Nun gilt natürlich, dass gerade für Sulla Schillers geflügeltes Wort, bezogen
auf Wallenstein, dessen Bild in der Geschichte von der Parteien Hass und Gunst
verzerrt sei, meines Erachtens für keinen Politiker im alten Rom mehr gilt als
für Sulla. Christ selber zitiert die Begriffe: "Der letzte
Altrömer", "Monarch", "Revolutionär",
"Reaktionär", "Restaurationsterrorist",
"Außenseiter", "letzter Republikaner". Letzte Klarheit
über diese komplexe Persönlichkeit kann auch Christs Monographie nicht geben.
Besonders unbefriedigend ist, dass Sullas überraschender Rücktritt nicht
genauer reflektiert wird. Christ scheint der Auffassung zu sein, Sullas Glaube
an die Macht der Götter und seine Beachtung von Orakelsprüchen sei Hauptgrund
für seinen überraschenden Rücktritt (S. 134/35). In Anlehnung an den von ihm
zitierten Hans Volkmar vermutet der Autor, eine Weissagung der Chaldäer,
Träume sowie erste Symptome seiner Krankheit hätten seinen Entschluß, der
Macht freiwillig zu entsagen, herbeigeführt. Hier bleibt der Erklärungsversuch
meiner Meinung nach unzureichend. Wenn Christ am Ende daher bilanziert, die
Grundwidersprüche des Diktators lägen darin, dass er nur im eigensten
Interesse und in jenem seines Heeres gehandelt habe und Macht errungen habe, um
seinem persönlichen Ehrgeiz zu folgen (S.210/11), so scheint mir diese Analyse
zu einseitig zu sein und Sullas widersprüchlicher Persönlichkeit nicht gerecht
zu werden. Stefan Zweig hat geschrieben: Man suche nach Beispielen freiwilligen
Entsagens in der Weltgeschichte: außer Sulla und Karl V. fände man keine
weiteren Beispiele. Dies ist korrekt und zeigt mir, dass hier noch
Forschungsarbeit zu leisten ist, um Sulla gerecht zu werden.

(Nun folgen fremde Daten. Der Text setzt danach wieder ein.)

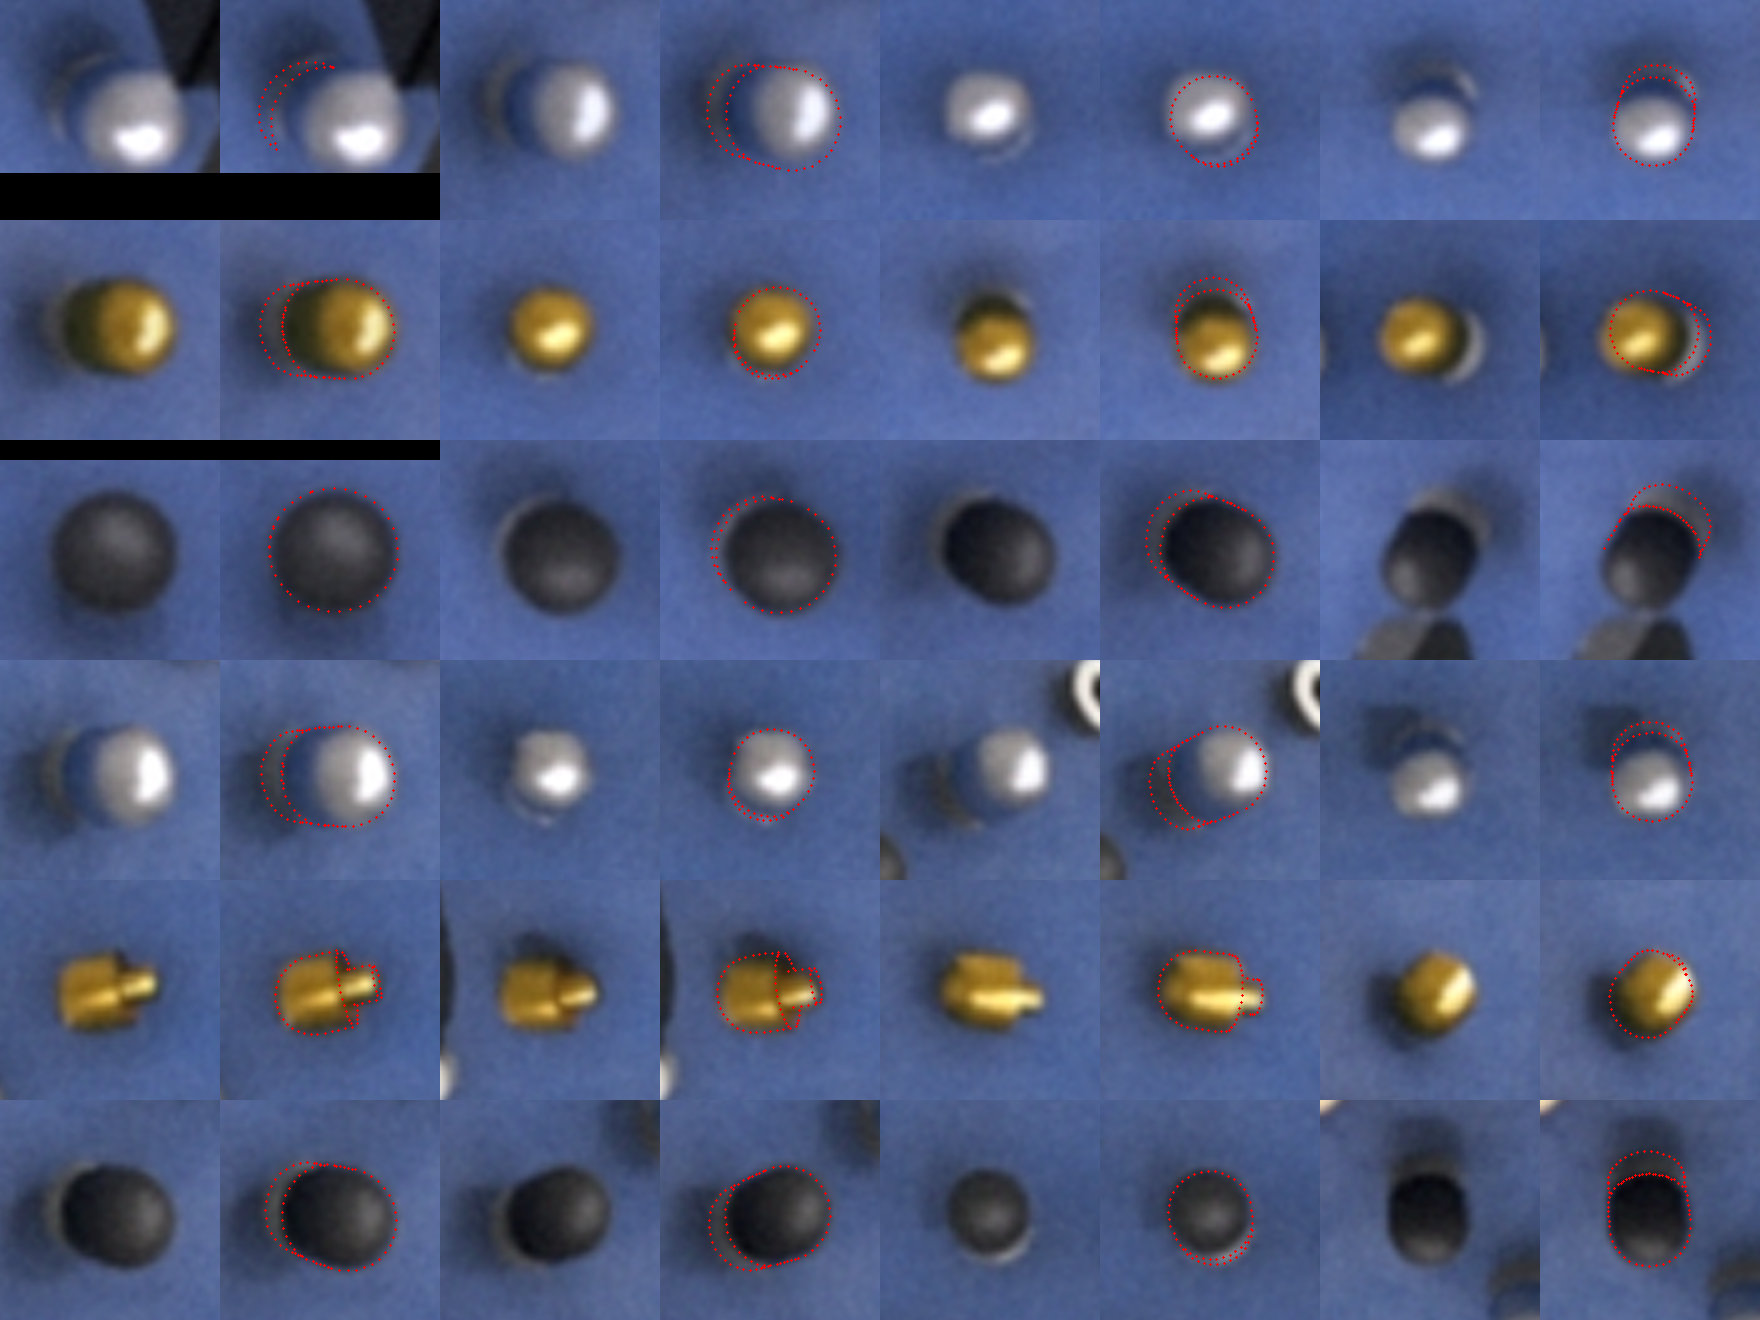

Vorzüglich ist Christ hingegen die Schilderung der Zeit, in die Sulla
hineingeboren wurde, gelungen. Krise und Untergang der römischen Republik
werden hervorragend dargestellt, wobei sich der Autor auf eigene Arbeiten (etwa:
Krise und Untergang der römischen Republik) stützen kann. Hervorragend auch
neben der Zeitgeschichte das Kapitel "Wirkung", bei der es um die
Einschätzung von Sullas Persönlichkeit geht. Seine Wirkung auf die
Zeitgenossen wird bis in die Zeit Caesars nachgezeichnet (S. 154/55).
Insbeondere Sulla-Gegner Cicero wird für das negative Bild des Diktators als
antike Quelle herangezogen (S. 157), was anhand der berühmten Verteidigungsrede
Ciceros auf Sextus Roscius aus Ameria, in dem Cicero besonders Sullas Günstling
Chrysognos angriff (vgl. S. 118), präzisiert wird. Cicero scheute sich nicht,
als junger Anwlalt den allmächtigen Diktator zu dessen Lebzeiten anzugreifen
(vgl. auch den Roman: "Das Lächeln des Cicero" von Stephen Saylor).
Auch die kontroverse Einschätzung Sullas in der modernen Geschichtswissenschaft
wird beleuchtet, wobei sogar noch ein erst im Jahre 2000 erschienenes
Sulla-Portrait des Kölner Althistorikers Hölkeskamp herangezogen wird (S.
189). Es handelt sich hierbei um ein - wie ich finde - hochinteressantes Kapitel
(S. 167-194), bei der auch eine kurze Rezeptionsgeschichte in
kulturgeschichtlich-künstlerischer Perspektive gegeben wird (S. 192-194). Auch
die abschließende Bibliographie ist gut stukturiert und unterteilt in
Forschungsberichte, Quellen, Übersetzungen, Kommentare Sekundärliteratur zu
den Quellen und Monographien und Einzelstudien, wobei auch hier Materialien bis
ins Jahr 2002 (Nachtrag) herangezogen werden. Aktueller geht es wirklich nicht.
Fazit
Fazit: Eine hervorragende, insgesamt faszinierende Biographie, die ein im
großen und ganzen negatives Bild des römischen Politikers zeichnet. Sie ist
gut lesbar und für Erstinformation, aber auch für Fachleute sehr gut geeignet,
da der Autor, emeritierer Professor für Alte Geschichte an der Universität
Marburg, kompetent und spannend dem interessierten Leser diese interessante
Persönlichkeit aus dem alten Rom nahebringt.